Maheshwari Aditi, Manstein Nelson, Warner-Levy John, Warner-Levy Alexander, Alfonso Connor M, Doyle Abigail E, Wang-Evers Michael
Department of Dermatology, Harvard Medical School, Massachusetts General Hospital, Cutaneous Biology Research Center, Boston, Massachusetts, USA.
Lasers Surg Med. 2025 Sep;57(7):618-624. doi: 10.1002/lsm.70050. Epub 2025 Jul 27.
Fractional Photothermolysis (FP) relies on precise laser focus to create microscopic treatment zones (MTZs). Focal plane deviations, caused by handpiece pressure and movement, shift the treated tissue out of focus, increasing spot size and reducing lesion depth, compromising treatment efficacy. This study investigates an optimized spacer to mitigate load-induced deviations and improve clinical outcomes.

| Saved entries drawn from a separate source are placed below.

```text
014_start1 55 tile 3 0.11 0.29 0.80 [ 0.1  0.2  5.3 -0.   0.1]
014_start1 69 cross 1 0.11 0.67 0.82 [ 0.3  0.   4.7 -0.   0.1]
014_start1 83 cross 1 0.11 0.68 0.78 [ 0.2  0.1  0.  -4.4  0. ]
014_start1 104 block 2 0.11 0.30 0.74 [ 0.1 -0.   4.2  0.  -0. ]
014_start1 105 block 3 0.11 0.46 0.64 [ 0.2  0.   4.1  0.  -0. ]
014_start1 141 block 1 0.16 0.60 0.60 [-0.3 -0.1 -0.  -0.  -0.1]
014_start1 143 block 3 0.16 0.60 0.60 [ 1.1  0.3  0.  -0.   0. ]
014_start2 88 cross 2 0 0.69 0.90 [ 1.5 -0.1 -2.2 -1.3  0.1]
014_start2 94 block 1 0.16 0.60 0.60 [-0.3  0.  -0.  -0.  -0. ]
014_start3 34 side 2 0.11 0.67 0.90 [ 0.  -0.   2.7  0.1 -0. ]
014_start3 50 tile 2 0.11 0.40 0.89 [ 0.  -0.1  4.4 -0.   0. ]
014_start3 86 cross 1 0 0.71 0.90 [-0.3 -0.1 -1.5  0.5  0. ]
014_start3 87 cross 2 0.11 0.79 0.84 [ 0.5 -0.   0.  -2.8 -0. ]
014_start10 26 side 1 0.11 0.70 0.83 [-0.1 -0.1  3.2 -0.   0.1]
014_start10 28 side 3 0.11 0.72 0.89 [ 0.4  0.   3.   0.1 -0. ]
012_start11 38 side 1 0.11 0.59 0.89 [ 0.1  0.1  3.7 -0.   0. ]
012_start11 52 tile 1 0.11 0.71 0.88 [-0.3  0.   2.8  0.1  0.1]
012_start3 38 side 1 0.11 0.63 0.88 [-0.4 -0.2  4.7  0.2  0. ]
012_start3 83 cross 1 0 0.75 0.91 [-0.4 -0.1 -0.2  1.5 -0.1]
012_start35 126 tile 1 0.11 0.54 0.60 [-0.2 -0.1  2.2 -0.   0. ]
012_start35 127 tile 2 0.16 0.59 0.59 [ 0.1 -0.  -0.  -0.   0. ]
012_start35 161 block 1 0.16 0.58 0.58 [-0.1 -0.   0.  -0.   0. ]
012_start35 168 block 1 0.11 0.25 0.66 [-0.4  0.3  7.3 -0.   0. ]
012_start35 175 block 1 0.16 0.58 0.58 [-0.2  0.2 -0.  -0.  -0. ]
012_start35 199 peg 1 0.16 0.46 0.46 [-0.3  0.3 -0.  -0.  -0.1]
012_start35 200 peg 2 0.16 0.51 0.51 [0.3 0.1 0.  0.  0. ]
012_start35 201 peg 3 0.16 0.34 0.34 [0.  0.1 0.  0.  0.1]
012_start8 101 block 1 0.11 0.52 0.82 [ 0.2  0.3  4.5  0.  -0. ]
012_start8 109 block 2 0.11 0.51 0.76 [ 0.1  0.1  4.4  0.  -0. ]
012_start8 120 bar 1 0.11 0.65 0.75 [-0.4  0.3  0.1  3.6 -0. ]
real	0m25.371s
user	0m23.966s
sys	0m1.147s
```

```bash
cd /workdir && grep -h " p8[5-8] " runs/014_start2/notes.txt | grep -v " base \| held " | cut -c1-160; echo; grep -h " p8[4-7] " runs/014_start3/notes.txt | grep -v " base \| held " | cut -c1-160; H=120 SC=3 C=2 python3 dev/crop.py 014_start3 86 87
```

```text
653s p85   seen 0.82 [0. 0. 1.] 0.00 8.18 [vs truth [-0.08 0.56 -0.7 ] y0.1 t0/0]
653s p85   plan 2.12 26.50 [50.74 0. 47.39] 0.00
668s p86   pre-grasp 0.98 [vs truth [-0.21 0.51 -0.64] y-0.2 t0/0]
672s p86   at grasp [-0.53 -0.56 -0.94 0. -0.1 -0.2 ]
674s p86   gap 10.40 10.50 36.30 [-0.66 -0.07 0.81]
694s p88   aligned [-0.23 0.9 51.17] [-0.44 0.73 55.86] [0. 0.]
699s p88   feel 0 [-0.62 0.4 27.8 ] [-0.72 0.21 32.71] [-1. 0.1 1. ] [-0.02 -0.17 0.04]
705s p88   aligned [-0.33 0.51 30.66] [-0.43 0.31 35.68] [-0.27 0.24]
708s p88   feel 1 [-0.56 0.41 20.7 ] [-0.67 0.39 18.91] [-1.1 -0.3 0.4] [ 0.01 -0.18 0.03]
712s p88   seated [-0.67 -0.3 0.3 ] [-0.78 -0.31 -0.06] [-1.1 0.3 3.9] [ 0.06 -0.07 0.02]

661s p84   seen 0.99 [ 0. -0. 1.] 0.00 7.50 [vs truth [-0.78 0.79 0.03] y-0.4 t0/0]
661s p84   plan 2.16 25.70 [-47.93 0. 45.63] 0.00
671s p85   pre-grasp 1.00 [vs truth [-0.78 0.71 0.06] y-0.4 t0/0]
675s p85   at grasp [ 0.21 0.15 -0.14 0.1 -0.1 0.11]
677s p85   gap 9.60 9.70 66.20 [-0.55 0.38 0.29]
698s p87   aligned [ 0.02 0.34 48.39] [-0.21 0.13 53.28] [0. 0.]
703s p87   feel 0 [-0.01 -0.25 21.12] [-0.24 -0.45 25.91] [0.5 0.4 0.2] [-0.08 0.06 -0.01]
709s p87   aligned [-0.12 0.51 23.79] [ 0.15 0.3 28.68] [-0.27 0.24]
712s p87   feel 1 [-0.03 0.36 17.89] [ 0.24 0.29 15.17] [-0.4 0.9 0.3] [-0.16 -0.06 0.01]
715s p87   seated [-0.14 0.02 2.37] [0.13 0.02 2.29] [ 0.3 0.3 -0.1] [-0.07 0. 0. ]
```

A difference frequency generation (DFG) laser system (IPG Medical) with 3050/3200 nm wavelength treated ex vivo human abdominoplasty skin, mounted on a load-adjustable platform (0-1000 g, ±0.1 g). Tissue was treated at 5 mJ/pulse with a nominal spot size of 40 µm using spacers ranging from 2 × 2 mm to 8 × 8 mm and an optimized 2 × 2 mm grid spacer. Optical coherence tomography measured skin bulging and focal plane deviations, while histological analysis validated lesion depth and diameter. Knife-edge technique projections were used to assess theoretical beam behavior.
Applied load caused skin bulging, resulting in a linear increase in lesion diameter and a linear decrease in depth. Smaller spacers (2 × 2 mm) reduced focal deviations and maintained MTZ precision within the Rayleigh range. 2 × 2 mm grid spacers further reduced bulging by redistributing the load and ensuring more uniform MTZ formation.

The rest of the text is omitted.